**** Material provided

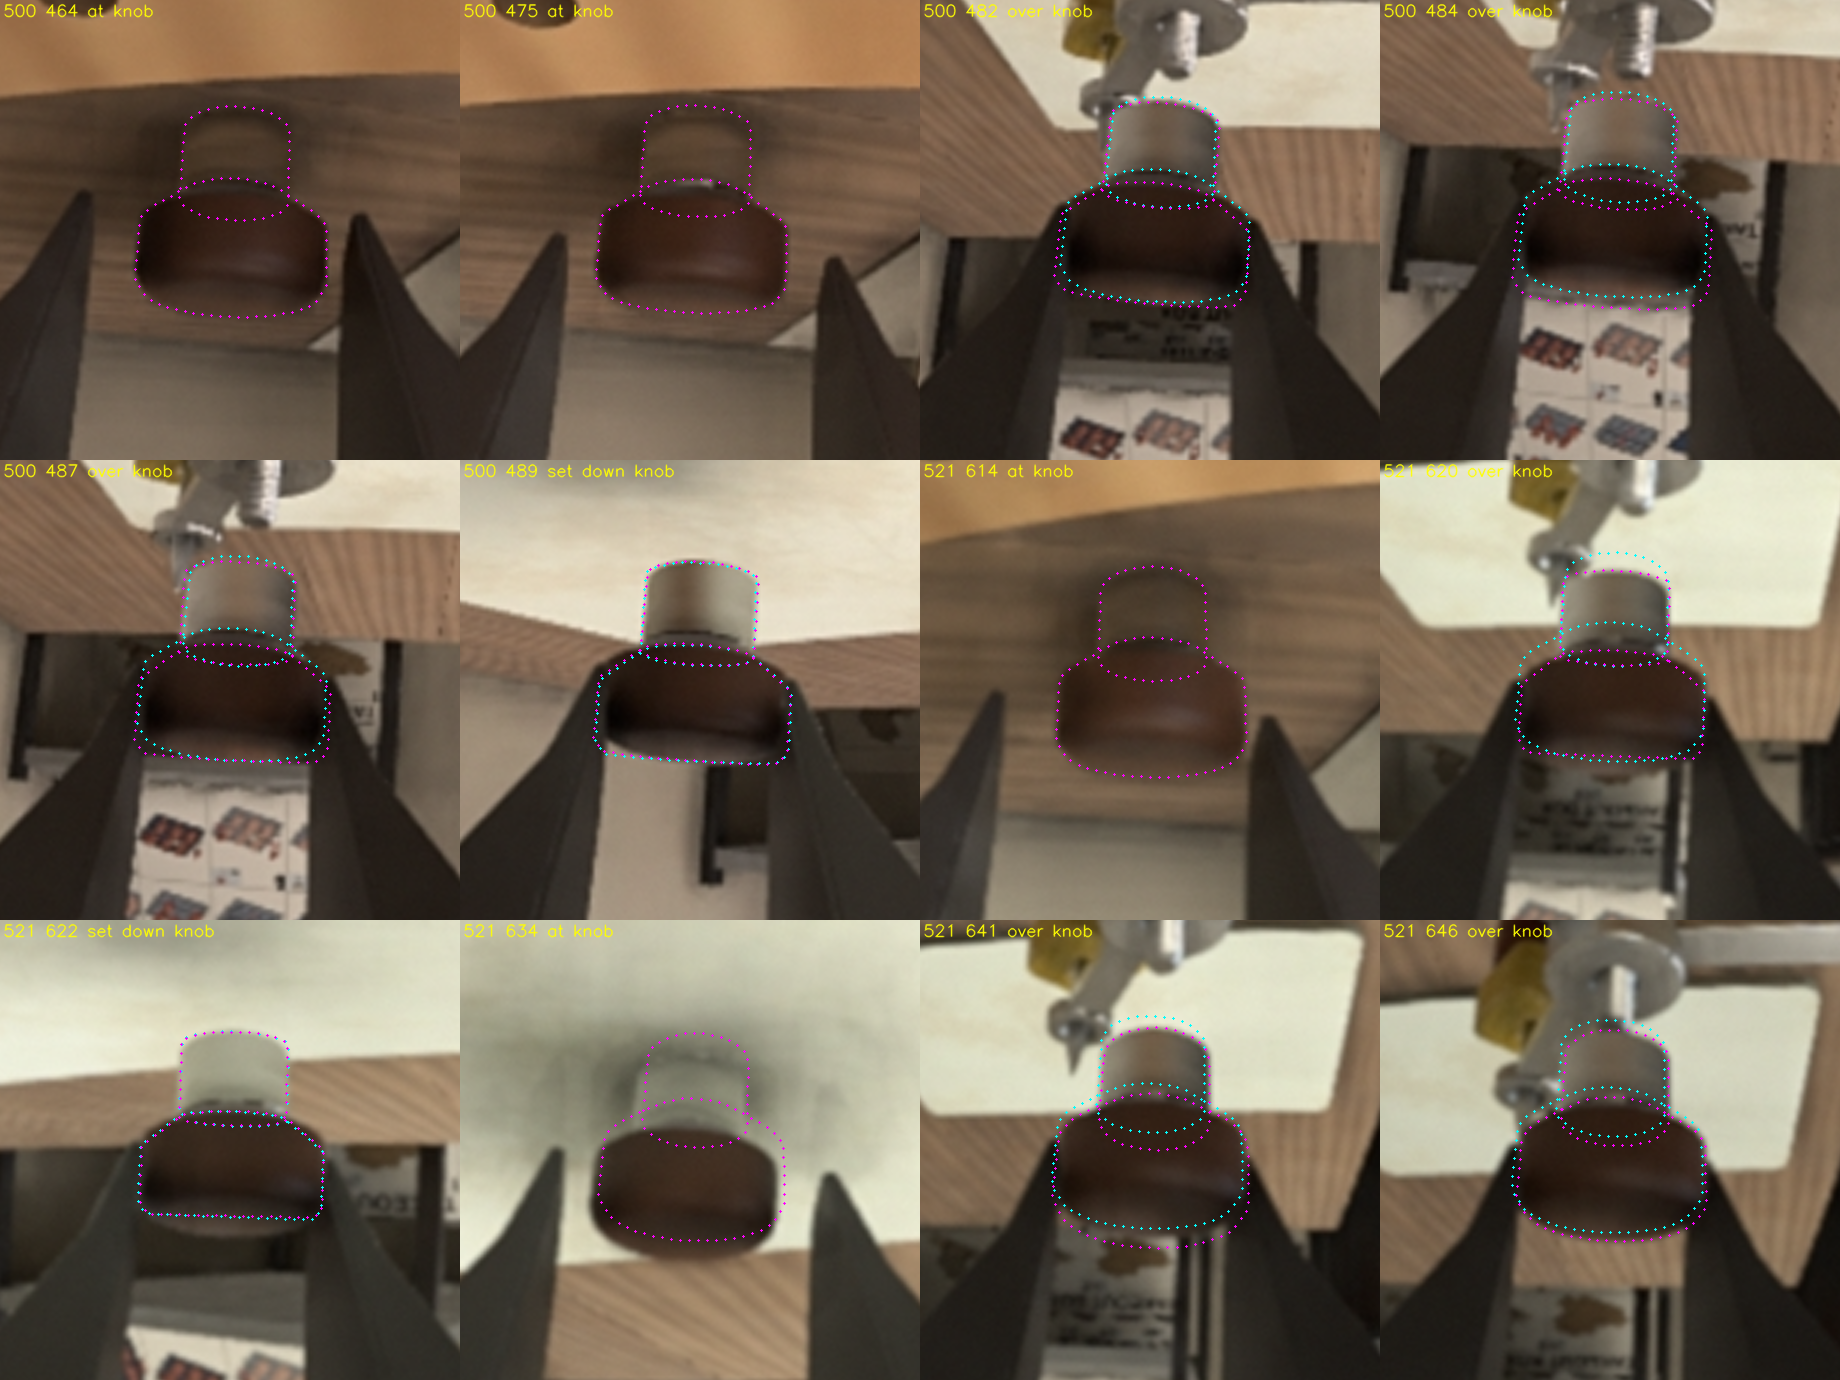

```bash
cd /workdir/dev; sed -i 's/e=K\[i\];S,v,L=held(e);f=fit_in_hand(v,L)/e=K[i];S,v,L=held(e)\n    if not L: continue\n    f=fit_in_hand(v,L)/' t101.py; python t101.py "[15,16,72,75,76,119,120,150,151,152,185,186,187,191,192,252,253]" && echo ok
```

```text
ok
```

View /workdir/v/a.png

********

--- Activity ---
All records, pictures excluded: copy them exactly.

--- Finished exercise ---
```bash
cd /workdir/dev; sed -i 's/e=K\[i\];S,v,L=held(e);f=fit_in_hand(v,L)/e=K[i];S,v,L=held(e)\n    if not L: continue\n    f=fit_in_hand(v,L)/' t101.py; python t101.py "[15,16,72,75,76,119,120,150,151,152,185,186,187,191,192,252,253]" && echo ok
```

```text
ok
```

View /workdir/v/a.png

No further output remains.